Was ich mitgenommen habe – und warum das hier erst der Anfang ist

Stephan und 3D-Druck? Vor weni­gen Wochen undenk­bar.
Stephan und Elektronik-Basteln? Kategorisches No-Go.
Stephan, der ein Projekt mit Schneckengetriebe, Steuerplatine und selbst gedruck­ten Mechanikteilen zu Ende bringt und dabei grinst wie ein Kind an Heiligabend?

Hier sit­ze ich.

Die Lektionen die­ses Wochenendes: Schichthöhe ist kei­ne kos­me­ti­sche Entscheidung, son­dern Physik. Feuchtes Filament ist kein Mythos, den Anfänger sich ein­bil­den. Günstiges Werkzeug ist ein teu­rer Irrtum. Und PLA Wood riecht wun­der­bar – auch beim drit­ten Druckdurchlauf noch, was Conny mitt­ler­wei­le mit stoi­scher Würde erträgt.
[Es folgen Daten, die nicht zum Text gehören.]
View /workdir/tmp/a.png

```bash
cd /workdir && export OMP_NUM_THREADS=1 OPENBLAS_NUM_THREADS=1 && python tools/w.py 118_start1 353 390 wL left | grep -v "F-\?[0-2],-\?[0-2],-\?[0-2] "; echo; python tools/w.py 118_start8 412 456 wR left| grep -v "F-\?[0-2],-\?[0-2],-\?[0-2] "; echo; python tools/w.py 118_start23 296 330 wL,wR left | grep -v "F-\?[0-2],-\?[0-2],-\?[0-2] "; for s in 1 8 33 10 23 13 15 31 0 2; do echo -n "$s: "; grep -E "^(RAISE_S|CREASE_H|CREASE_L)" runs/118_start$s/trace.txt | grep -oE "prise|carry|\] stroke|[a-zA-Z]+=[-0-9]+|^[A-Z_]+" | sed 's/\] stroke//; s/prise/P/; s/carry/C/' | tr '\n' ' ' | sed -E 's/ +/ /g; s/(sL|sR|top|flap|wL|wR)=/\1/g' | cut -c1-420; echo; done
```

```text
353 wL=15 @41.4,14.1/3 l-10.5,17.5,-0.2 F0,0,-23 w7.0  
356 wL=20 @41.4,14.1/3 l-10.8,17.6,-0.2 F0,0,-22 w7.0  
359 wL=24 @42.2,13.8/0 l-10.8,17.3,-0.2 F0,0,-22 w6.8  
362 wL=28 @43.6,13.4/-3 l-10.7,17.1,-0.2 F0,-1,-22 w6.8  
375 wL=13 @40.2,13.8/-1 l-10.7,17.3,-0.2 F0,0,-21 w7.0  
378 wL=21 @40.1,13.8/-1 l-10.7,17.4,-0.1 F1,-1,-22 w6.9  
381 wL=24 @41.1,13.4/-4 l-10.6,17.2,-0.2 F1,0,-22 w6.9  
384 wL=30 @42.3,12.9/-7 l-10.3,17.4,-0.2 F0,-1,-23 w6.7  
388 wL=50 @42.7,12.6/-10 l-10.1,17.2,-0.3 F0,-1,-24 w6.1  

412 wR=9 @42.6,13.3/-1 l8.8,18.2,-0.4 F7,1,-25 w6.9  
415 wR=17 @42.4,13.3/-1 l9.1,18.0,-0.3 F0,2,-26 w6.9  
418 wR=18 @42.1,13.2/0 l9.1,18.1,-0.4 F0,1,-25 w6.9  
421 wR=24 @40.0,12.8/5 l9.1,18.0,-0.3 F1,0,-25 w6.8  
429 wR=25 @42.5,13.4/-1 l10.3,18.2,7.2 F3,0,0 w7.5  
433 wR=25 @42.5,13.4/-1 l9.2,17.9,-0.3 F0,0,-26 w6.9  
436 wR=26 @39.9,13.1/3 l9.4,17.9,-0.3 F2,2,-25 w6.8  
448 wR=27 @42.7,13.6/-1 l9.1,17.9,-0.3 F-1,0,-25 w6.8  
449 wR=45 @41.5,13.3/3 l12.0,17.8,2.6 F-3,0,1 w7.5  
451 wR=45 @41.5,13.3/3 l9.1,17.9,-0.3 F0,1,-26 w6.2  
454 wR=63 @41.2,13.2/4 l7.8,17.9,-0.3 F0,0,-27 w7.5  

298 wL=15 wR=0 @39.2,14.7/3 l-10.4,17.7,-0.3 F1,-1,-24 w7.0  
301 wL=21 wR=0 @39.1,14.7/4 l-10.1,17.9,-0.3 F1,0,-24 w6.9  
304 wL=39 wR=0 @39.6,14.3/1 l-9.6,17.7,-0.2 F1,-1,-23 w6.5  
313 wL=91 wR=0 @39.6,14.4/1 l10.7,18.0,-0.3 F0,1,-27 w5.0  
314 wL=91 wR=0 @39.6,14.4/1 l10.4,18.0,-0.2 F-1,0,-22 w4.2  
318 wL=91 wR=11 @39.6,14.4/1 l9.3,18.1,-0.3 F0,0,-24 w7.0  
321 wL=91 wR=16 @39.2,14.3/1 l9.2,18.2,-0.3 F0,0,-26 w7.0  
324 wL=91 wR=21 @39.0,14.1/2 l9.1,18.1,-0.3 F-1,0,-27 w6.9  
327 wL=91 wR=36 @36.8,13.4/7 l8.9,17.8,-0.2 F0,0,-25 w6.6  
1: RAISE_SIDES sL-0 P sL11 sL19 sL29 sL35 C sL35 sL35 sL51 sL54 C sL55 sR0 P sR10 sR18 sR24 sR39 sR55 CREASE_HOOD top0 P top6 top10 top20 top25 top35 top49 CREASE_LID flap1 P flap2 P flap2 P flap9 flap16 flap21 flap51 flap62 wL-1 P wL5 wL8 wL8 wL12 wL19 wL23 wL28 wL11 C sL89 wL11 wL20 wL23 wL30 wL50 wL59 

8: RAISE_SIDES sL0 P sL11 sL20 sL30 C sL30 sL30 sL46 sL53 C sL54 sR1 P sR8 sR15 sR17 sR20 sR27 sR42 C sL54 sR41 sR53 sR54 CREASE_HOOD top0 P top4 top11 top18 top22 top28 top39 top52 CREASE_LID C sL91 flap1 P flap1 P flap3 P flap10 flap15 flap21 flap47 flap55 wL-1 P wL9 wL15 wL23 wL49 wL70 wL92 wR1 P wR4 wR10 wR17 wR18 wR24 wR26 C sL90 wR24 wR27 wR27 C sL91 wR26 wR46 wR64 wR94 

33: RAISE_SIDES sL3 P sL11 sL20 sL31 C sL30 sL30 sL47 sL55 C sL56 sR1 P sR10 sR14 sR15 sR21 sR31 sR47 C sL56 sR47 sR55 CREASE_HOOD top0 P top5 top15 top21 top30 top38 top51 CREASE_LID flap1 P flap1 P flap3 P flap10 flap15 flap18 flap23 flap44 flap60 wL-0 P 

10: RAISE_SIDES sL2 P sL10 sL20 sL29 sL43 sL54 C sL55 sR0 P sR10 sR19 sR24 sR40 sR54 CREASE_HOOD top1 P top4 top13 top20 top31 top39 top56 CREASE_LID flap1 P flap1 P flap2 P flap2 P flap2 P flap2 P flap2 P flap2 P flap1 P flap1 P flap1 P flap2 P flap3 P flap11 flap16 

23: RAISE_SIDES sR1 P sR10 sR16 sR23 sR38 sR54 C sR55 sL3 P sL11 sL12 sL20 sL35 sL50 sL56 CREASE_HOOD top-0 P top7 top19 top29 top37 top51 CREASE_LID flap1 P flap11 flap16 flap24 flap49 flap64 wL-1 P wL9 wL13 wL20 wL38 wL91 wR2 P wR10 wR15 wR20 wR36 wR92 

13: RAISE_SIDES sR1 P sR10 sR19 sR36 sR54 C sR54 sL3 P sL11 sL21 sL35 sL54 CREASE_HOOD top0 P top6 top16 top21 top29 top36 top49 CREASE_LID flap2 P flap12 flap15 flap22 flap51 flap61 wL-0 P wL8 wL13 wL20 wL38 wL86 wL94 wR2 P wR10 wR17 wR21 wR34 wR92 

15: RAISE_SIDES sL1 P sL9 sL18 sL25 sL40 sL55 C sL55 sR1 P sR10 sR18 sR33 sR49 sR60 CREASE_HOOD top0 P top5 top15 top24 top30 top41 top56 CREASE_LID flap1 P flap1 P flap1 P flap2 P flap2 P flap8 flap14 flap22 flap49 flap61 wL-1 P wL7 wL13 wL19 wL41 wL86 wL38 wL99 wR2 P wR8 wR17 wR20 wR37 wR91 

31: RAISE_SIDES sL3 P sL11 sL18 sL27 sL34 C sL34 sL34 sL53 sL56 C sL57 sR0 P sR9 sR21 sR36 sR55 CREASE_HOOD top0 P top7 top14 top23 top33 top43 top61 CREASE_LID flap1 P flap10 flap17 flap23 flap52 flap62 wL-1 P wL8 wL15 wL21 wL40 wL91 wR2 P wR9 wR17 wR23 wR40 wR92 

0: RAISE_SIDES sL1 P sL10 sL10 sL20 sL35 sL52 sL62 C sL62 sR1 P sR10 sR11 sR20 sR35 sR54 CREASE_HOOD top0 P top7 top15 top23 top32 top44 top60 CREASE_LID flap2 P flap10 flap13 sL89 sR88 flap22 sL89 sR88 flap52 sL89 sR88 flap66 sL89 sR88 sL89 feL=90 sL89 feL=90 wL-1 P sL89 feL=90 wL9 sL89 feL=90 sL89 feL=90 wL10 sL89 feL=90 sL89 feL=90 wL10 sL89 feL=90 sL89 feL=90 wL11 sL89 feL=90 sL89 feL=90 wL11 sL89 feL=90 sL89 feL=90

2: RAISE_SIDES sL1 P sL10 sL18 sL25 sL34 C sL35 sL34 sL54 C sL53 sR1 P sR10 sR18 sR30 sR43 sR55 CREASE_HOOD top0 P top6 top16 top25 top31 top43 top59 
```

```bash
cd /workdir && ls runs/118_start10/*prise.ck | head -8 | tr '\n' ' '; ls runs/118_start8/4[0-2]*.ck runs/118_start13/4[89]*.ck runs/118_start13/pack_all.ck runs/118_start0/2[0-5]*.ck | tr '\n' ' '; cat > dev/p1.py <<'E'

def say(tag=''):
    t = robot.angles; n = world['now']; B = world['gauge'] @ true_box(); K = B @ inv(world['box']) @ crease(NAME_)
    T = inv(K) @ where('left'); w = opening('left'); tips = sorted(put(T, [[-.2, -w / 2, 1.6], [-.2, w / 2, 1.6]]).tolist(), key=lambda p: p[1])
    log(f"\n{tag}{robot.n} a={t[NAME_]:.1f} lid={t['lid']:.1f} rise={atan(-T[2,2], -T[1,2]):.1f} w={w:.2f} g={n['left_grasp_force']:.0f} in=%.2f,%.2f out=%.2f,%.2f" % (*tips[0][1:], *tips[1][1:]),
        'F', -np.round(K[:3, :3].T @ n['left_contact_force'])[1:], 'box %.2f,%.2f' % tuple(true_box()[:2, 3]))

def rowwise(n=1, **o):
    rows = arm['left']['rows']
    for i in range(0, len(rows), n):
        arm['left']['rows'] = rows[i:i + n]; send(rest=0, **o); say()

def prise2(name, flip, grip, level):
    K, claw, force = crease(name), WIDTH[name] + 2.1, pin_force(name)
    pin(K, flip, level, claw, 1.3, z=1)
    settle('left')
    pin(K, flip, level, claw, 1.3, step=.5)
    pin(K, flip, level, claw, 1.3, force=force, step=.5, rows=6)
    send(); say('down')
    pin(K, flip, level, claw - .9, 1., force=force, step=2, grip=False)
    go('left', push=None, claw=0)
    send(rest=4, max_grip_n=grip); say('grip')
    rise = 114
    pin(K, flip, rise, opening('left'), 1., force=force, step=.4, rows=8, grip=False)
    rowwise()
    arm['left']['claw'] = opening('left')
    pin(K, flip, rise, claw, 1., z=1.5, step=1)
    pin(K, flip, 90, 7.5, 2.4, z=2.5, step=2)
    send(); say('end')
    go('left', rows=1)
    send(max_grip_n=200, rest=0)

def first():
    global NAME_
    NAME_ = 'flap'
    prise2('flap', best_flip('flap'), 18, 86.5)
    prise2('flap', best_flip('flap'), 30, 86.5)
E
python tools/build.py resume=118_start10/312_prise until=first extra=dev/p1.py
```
Das Modell gibt es auf Makersworld. Das Maker’s Supply im Bambu Store. Meine Empfehlung: unbedingt.

Und jetzt über­le­ge ich, wel­ches Projekt als nächs­tes kommt.

Wer es selbst dru­cken möch­te und sich Gedanken um die Kosten macht: Die Druckzeit von 16h mit ca. 350 g Filament Bambu Lab PLA Wood/Basic liegt bei 12,– €. Wenn du mit 0,08 mm Schichthöhe druckst, wird es auf­grund der län­ge­ren Druckzeit etwas mehr. Zuzüglich 59,07 € für das Maker’s Supply. Verschleiß‑, Instandhaltungs- und Wartungskosten soll­ten mit ca. 23,– € ange­rech­net wer­den, wenn man es als kos­ten­de­ckend zur Weitergabe in der Familie plant. So kommt man in Summe auf etwa 94,- € ohne die Arbeitszeit ein­ge­rech­net zu haben.